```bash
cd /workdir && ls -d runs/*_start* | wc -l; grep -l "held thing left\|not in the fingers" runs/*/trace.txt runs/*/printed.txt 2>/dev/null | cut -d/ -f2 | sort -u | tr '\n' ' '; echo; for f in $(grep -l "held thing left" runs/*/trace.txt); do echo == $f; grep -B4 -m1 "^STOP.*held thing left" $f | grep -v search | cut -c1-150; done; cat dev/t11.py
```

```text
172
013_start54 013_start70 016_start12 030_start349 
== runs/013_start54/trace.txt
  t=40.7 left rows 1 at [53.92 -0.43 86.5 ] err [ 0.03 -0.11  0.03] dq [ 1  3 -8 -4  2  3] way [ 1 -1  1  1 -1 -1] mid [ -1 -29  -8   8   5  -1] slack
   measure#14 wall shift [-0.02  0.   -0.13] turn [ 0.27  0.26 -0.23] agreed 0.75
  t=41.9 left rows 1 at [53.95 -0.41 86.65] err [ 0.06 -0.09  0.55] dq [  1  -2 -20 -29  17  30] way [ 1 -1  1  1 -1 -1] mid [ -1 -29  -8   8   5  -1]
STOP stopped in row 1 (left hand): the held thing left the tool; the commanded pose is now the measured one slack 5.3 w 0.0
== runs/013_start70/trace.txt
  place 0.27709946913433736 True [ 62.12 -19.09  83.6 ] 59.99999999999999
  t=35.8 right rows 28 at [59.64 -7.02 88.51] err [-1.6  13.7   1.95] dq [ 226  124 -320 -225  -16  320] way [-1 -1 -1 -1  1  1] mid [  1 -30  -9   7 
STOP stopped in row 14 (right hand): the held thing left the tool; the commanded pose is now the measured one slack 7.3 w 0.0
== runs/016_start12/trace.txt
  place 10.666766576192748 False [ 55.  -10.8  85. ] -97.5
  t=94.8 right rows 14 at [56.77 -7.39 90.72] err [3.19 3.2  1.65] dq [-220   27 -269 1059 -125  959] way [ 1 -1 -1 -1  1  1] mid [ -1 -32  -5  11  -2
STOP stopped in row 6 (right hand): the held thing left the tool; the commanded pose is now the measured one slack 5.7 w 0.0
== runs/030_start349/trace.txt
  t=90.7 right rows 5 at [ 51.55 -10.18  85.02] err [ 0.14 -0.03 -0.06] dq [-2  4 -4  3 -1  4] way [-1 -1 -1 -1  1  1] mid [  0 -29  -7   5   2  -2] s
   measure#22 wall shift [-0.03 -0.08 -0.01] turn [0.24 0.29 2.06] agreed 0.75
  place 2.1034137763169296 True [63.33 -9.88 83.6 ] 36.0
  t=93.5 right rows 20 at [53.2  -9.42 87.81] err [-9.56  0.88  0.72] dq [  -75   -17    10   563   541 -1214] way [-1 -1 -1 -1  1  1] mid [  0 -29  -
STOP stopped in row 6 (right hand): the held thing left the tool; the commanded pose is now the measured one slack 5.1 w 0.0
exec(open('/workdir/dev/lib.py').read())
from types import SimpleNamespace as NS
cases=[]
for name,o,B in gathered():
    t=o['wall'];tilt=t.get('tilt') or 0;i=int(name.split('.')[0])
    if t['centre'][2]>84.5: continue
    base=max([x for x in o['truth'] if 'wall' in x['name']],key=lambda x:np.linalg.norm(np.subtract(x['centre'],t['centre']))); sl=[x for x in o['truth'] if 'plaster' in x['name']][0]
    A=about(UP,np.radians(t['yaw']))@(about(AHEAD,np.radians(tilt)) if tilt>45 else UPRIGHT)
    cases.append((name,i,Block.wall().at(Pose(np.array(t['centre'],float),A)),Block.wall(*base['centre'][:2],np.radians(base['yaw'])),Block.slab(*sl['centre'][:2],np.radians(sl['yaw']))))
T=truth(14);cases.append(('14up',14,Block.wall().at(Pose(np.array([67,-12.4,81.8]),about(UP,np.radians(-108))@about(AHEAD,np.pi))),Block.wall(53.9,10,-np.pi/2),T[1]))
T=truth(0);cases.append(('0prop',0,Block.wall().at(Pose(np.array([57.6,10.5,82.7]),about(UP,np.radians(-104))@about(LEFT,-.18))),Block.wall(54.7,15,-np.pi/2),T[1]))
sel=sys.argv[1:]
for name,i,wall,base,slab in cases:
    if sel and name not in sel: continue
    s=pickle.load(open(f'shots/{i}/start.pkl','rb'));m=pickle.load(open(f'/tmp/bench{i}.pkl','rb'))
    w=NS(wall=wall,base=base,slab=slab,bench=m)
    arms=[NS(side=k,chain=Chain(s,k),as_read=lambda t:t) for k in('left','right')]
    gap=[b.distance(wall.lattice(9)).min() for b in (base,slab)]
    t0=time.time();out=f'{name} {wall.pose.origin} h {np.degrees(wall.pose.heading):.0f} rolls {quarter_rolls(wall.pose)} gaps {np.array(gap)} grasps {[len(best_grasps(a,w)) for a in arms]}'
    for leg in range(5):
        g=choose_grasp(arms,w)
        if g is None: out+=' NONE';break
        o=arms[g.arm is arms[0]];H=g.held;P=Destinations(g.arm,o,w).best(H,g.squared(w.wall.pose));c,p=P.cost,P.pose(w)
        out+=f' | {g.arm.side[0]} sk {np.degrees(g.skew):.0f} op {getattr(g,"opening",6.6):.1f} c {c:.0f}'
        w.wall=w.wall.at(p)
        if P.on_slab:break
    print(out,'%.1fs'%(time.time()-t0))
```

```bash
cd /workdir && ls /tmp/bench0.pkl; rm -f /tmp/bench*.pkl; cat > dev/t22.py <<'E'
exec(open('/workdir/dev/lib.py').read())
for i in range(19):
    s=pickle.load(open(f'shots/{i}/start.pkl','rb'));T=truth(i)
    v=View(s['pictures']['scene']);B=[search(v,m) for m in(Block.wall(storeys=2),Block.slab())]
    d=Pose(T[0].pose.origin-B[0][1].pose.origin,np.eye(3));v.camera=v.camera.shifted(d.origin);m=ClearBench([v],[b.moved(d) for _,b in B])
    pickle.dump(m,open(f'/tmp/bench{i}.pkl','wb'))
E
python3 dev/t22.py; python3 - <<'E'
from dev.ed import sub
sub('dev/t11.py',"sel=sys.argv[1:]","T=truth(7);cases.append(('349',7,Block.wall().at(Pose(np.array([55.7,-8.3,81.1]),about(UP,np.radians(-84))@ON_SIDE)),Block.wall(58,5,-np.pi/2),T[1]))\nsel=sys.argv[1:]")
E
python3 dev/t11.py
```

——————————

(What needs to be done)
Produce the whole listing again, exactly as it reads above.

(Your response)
```bash
cd /workdir && ls -d runs/*_start* | wc -l; grep -l "held thing left\|not in the fingers" runs/*/trace.txt runs/*/printed.txt 2>/dev/null | cut -d/ -f2 | sort -u | tr '\n' ' '; echo; for f in $(grep -l "held thing left" runs/*/trace.txt); do echo == $f; grep -B4 -m1 "^STOP.*held thing left" $f | grep -v search | cut -c1-150; done; cat dev/t11.py
```

```text
172
013_start54 013_start70 016_start12 030_start349 
== runs/013_start54/trace.txt
  t=40.7 left rows 1 at [53.92 -0.43 86.5 ] err [ 0.03 -0.11  0.03] dq [ 1  3 -8 -4  2  3] way [ 1 -1  1  1 -1 -1] mid [ -1 -29  -8   8   5  -1] slack
   measure#14 wall shift [-0.02  0.   -0.13] turn [ 0.27  0.26 -0.23] agreed 0.75
  t=41.9 left rows 1 at [53.95 -0.41 86.65] err [ 0.06 -0.09  0.55] dq [  1  -2 -20 -29  17  30] way [ 1 -1  1  1 -1 -1] mid [ -1 -29  -8   8   5  -1]
STOP stopped in row 1 (left hand): the held thing left the tool; the commanded pose is now the measured one slack 5.3 w 0.0
== runs/013_start70/trace.txt
  place 0.27709946913433736 True [ 62.12 -19.09  83.6 ] 59.99999999999999
  t=35.8 right rows 28 at [59.64 -7.02 88.51] err [-1.6  13.7   1.95] dq [ 226  124 -320 -225  -16  320] way [-1 -1 -1 -1  1  1] mid [  1 -30  -9   7 
STOP stopped in row 14 (right hand): the held thing left the tool; the commanded pose is now the measured one slack 7.3 w 0.0
== runs/016_start12/trace.txt
  place 10.666766576192748 False [ 55.  -10.8  85. ] -97.5
  t=94.8 right rows 14 at [56.77 -7.39 90.72] err [3.19 3.2  1.65] dq [-220   27 -269 1059 -125  959] way [ 1 -1 -1 -1  1  1] mid [ -1 -32  -5  11  -2
STOP stopped in row 6 (right hand): the held thing left the tool; the commanded pose is now the measured one slack 5.7 w 0.0
== runs/030_start349/trace.txt
  t=90.7 right rows 5 at [ 51.55 -10.18  85.02] err [ 0.14 -0.03 -0.06] dq [-2  4 -4  3 -1  4] way [-1 -1 -1 -1  1  1] mid [  0 -29  -7   5   2  -2] s
   measure#22 wall shift [-0.03 -0.08 -0.01] turn [0.24 0.29 2.06] agreed 0.75
  place 2.1034137763169296 True [63.33 -9.88 83.6 ] 36.0
  t=93.5 right rows 20 at [53.2  -9.42 87.81] err [-9.56  0.88  0.72] dq [  -75   -17    10   563   541 -1214] way [-1 -1 -1 -1  1  1] mid [  0 -29  -
STOP stopped in row 6 (right hand): the held thing left the tool; the commanded pose is now the measured one slack 5.1 w 0.0
exec(open('/workdir/dev/lib.py').read())
from types import SimpleNamespace as NS
cases=[]
for name,o,B in gathered():
    t=o['wall'];tilt=t.get('tilt') or 0;i=int(name.split('.')[0])
    if t['centre'][2]>84.5: continue
    base=max([x for x in o['truth'] if 'wall' in x['name']],key=lambda x:np.linalg.norm(np.subtract(x['centre'],t['centre']))); sl=[x for x in o['truth'] if 'plaster' in x['name']][0]
    A=about(UP,np.radians(t['yaw']))@(about(AHEAD,np.radians(tilt)) if tilt>45 else UPRIGHT)
    cases.append((name,i,Block.wall().at(Pose(np.array(t['centre'],float),A)),Block.wall(*base['centre'][:2],np.radians(base['yaw'])),Block.slab(*sl['centre'][:2],np.radians(sl['yaw']))))
T=truth(14);cases.append(('14up',14,Block.wall().at(Pose(np.array([67,-12.4,81.8]),about(UP,np.radians(-108))@about(AHEAD,np.pi))),Block.wall(53.9,10,-np.pi/2),T[1]))
T=truth(0);cases.append(('0prop',0,Block.wall().at(Pose(np.array([57.6,10.5,82.7]),about(UP,np.radians(-104))@about(LEFT,-.18))),Block.wall(54.7,15,-np.pi/2),T[1]))
sel=sys.argv[1:]
for name,i,wall,base,slab in cases:
    if sel and name not in sel: continue
    s=pickle.load(open(f'shots/{i}/start.pkl','rb'));m=pickle.load(open(f'/tmp/bench{i}.pkl','rb'))
    w=NS(wall=wall,base=base,slab=slab,bench=m)
    arms=[NS(side=k,chain=Chain(s,k),as_read=lambda t:t) for k in('left','right')]
    gap=[b.distance(wall.lattice(9)).min() for b in (base,slab)]
    t0=time.time();out=f'{name} {wall.pose.origin} h {np.degrees(wall.pose.heading):.0f} rolls {quarter_rolls(wall.pose)} gaps {np.array(gap)} grasps {[len(best_grasps(a,w)) for a in arms]}'
    for leg in range(5):
        g=choose_grasp(arms,w)
        if g is None: out+=' NONE';break
        o=arms[g.arm is arms[0]];H=g.held;P=Destinations(g.arm,o,w).best(H,g.squared(w.wall.pose));c,p=P.cost,P.pose(w)
        out+=f' | {g.arm.side[0]} sk {np.degrees(g.skew):.0f} op {getattr(g,"opening",6.6):.1f} c {c:.0f}'
        w.wall=w.wall.at(p)
        if P.on_slab:break
    print(out,'%.1fs'%(time.time()-t0))
```

```bash
cd /workdir && ls /tmp/bench0.pkl; rm -f /tmp/bench*.pkl; cat > dev/t22.py <<'E'
exec(open('/workdir/dev/lib.py').read())
for i in range(19):
    s=pickle.load(open(f'shots/{i}/start.pkl','rb'));T=truth(i)
    v=View(s['pictures']['scene']);B=[search(v,m) for m in(Block.wall(storeys=2),Block.slab())]
    d=Pose(T[0].pose.origin-B[0][1].pose.origin,np.eye(3));v.camera=v.camera.shifted(d.origin);m=ClearBench([v],[b.moved(d) for _,b in B])
    pickle.dump(m,open(f'/tmp/bench{i}.pkl','wb'))
E
python3 dev/t22.py; python3 - <<'E'
from dev.ed import sub
sub('dev/t11.py',"sel=sys.argv[1:]","T=truth(7);cases.append(('349',7,Block.wall().at(Pose(np.array([55.7,-8.3,81.1]),about(UP,np.radians(-84))@ON_SIDE)),Block.wall(58,5,-np.pi/2),T[1]))\nsel=sys.argv[1:]")
E
python3 dev/t11.py
```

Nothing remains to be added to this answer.